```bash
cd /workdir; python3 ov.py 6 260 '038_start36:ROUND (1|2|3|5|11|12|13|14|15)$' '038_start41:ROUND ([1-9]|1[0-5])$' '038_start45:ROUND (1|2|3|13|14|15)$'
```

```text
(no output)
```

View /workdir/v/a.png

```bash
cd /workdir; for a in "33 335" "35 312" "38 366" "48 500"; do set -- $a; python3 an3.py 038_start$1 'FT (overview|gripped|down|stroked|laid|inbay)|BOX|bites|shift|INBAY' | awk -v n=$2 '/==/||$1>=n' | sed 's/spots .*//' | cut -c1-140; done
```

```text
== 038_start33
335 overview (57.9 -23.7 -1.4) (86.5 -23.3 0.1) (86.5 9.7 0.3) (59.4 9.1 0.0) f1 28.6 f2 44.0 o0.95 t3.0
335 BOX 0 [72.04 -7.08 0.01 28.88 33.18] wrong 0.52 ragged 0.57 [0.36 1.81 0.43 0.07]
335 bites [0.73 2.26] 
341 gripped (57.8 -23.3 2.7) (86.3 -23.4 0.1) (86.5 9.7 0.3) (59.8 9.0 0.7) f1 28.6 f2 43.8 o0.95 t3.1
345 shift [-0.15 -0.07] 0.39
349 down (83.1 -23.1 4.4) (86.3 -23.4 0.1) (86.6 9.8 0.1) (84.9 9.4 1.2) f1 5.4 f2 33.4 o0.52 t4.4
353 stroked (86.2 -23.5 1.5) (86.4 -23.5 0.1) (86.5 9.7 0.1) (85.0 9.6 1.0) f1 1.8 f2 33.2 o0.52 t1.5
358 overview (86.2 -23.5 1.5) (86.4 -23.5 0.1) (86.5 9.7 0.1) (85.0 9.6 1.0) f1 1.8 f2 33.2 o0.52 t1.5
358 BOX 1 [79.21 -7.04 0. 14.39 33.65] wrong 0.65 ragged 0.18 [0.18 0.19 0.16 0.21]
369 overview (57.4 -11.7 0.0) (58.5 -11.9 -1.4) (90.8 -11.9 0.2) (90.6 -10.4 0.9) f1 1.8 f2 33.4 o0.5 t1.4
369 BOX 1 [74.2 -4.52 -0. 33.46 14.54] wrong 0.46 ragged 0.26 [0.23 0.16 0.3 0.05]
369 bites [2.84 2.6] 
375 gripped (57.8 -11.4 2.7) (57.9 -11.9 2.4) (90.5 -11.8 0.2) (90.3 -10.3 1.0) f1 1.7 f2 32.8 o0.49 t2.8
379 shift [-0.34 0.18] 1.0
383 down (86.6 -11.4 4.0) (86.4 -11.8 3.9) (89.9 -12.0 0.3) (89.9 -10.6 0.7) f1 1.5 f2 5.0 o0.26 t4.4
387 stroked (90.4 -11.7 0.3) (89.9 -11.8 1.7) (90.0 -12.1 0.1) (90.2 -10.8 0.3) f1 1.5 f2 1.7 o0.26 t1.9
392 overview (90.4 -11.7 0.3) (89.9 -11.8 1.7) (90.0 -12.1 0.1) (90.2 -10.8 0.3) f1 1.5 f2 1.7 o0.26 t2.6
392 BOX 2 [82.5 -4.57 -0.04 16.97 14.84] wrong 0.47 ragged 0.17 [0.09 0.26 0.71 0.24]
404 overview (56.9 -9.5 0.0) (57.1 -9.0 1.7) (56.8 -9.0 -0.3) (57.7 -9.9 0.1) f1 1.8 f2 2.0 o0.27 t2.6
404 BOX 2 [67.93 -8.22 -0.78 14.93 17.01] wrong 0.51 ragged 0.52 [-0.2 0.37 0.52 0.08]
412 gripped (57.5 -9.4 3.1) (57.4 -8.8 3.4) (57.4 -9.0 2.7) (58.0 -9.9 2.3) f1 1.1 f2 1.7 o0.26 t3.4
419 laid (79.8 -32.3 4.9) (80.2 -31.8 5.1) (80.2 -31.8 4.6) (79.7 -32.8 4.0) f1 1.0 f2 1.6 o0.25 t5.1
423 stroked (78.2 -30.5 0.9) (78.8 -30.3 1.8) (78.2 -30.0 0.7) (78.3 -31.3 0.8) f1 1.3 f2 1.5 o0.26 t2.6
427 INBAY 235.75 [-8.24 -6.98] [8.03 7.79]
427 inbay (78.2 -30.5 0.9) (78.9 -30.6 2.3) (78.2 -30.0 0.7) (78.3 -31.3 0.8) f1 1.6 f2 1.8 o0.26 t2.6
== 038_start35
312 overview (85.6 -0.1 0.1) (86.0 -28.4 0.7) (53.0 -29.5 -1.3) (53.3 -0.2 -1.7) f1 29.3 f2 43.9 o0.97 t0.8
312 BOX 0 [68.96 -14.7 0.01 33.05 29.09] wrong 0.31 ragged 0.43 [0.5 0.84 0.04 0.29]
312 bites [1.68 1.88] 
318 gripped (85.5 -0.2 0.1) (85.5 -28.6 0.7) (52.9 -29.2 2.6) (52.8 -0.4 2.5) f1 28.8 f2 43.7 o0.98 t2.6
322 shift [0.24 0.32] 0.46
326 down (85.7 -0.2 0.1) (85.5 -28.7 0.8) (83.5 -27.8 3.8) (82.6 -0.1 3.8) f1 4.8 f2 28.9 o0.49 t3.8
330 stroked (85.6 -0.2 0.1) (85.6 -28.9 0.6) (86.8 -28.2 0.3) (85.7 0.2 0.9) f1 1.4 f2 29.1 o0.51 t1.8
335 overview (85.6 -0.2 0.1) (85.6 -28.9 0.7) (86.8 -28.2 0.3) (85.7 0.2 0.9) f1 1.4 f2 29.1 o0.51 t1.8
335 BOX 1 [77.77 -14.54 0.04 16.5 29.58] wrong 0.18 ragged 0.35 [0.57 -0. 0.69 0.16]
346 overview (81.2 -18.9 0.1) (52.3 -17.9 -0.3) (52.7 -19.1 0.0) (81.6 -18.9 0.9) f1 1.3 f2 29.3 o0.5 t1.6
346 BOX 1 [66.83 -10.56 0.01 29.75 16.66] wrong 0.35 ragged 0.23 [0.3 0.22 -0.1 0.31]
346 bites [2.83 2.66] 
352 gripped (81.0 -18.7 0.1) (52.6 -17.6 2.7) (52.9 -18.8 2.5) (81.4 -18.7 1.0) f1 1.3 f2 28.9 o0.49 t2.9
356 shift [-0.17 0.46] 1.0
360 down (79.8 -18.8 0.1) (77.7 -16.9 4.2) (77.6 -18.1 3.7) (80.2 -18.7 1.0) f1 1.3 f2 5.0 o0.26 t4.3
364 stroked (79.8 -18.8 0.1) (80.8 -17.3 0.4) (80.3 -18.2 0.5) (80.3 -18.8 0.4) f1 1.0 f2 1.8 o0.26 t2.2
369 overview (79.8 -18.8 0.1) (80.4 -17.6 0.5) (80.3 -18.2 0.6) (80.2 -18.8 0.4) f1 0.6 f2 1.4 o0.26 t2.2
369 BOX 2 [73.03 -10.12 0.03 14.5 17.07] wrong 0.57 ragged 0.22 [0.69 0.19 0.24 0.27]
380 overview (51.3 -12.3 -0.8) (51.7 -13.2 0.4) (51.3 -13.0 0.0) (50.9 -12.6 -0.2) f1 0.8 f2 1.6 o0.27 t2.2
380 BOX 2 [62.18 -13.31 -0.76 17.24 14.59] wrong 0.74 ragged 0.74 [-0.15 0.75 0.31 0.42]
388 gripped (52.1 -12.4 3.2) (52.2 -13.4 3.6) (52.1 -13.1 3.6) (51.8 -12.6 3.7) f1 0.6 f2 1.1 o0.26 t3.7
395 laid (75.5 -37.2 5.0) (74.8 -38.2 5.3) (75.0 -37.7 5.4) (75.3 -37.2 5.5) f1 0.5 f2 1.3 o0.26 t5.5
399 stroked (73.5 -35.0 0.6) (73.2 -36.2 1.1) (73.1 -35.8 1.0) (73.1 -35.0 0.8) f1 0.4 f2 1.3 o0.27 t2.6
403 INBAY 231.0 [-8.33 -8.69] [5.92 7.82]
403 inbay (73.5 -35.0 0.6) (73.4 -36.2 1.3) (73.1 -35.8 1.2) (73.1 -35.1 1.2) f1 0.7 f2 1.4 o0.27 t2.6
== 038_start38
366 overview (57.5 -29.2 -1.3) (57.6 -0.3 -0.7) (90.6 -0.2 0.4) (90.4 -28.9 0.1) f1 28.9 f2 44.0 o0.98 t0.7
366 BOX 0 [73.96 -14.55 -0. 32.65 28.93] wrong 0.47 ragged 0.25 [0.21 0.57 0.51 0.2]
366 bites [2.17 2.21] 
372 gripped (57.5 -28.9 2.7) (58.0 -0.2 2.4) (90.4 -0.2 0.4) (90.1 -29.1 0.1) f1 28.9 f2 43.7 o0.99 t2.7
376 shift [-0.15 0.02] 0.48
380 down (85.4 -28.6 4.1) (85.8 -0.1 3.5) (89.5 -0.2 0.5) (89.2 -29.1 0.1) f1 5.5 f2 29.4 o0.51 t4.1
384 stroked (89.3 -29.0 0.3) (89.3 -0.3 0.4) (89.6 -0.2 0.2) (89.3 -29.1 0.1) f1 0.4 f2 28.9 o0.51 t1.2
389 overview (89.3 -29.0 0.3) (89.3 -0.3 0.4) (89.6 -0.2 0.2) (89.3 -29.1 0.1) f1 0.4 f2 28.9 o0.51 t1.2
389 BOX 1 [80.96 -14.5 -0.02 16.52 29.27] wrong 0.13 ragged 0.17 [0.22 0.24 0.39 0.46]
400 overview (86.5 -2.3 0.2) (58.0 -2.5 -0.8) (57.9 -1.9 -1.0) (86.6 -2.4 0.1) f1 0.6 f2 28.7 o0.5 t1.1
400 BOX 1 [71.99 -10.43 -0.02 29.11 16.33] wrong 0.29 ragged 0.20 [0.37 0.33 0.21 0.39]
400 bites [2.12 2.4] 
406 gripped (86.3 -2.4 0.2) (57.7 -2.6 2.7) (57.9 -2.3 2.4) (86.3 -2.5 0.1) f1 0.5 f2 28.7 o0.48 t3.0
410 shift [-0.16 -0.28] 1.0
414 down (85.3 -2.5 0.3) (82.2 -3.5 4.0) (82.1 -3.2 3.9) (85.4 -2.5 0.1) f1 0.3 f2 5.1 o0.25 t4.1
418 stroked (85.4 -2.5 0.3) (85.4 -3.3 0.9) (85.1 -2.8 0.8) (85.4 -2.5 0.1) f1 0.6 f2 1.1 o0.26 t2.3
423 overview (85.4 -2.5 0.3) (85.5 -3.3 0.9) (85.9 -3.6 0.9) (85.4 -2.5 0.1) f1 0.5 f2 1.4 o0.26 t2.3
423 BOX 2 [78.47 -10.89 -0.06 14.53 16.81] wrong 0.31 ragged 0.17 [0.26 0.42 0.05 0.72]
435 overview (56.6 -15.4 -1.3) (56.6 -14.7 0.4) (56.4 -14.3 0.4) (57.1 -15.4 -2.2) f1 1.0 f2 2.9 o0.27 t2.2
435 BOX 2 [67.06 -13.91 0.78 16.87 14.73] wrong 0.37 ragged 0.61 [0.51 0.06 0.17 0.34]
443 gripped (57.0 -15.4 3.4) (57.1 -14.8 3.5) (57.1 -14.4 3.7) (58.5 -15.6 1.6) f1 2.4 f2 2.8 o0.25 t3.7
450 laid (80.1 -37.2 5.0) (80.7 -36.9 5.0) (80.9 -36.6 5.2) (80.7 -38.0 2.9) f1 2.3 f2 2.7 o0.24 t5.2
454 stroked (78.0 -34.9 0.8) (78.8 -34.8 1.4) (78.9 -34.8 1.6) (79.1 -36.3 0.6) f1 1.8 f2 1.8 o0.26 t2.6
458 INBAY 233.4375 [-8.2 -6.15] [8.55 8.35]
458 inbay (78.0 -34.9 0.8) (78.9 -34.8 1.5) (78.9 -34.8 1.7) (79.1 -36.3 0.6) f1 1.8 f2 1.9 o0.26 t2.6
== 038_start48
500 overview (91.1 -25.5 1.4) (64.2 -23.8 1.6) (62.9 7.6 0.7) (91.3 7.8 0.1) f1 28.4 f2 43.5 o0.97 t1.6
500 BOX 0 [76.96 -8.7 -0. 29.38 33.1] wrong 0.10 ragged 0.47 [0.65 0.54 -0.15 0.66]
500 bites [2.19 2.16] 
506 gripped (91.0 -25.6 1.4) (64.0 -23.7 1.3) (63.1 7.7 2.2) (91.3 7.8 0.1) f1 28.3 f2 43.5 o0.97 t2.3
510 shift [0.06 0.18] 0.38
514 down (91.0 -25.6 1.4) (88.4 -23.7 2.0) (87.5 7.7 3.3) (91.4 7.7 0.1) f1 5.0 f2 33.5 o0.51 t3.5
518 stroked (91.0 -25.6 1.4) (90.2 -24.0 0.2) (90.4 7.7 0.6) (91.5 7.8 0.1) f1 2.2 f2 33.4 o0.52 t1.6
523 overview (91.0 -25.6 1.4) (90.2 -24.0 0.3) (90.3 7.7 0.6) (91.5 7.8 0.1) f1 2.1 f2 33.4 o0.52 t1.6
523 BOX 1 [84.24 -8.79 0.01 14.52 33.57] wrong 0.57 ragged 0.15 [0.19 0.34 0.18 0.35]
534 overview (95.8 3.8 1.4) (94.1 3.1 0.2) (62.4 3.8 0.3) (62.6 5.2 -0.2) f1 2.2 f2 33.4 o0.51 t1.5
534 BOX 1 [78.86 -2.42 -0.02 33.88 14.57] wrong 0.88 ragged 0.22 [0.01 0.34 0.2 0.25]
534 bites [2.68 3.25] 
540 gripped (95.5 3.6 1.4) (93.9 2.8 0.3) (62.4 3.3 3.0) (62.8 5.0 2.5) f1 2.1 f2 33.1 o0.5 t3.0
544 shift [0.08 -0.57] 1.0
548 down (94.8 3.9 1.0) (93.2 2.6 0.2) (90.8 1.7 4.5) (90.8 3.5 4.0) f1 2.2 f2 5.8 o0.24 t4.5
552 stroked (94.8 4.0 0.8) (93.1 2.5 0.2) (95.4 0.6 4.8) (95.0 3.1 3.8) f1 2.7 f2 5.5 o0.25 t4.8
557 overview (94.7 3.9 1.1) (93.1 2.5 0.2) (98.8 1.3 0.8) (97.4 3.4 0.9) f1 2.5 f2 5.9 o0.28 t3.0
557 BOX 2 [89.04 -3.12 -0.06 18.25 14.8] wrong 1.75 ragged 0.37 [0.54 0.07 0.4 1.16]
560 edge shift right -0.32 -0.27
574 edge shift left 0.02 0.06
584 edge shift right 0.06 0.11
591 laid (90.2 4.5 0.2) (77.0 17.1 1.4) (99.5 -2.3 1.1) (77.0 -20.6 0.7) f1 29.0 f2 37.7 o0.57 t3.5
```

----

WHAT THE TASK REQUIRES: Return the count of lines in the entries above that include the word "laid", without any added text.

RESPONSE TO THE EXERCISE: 5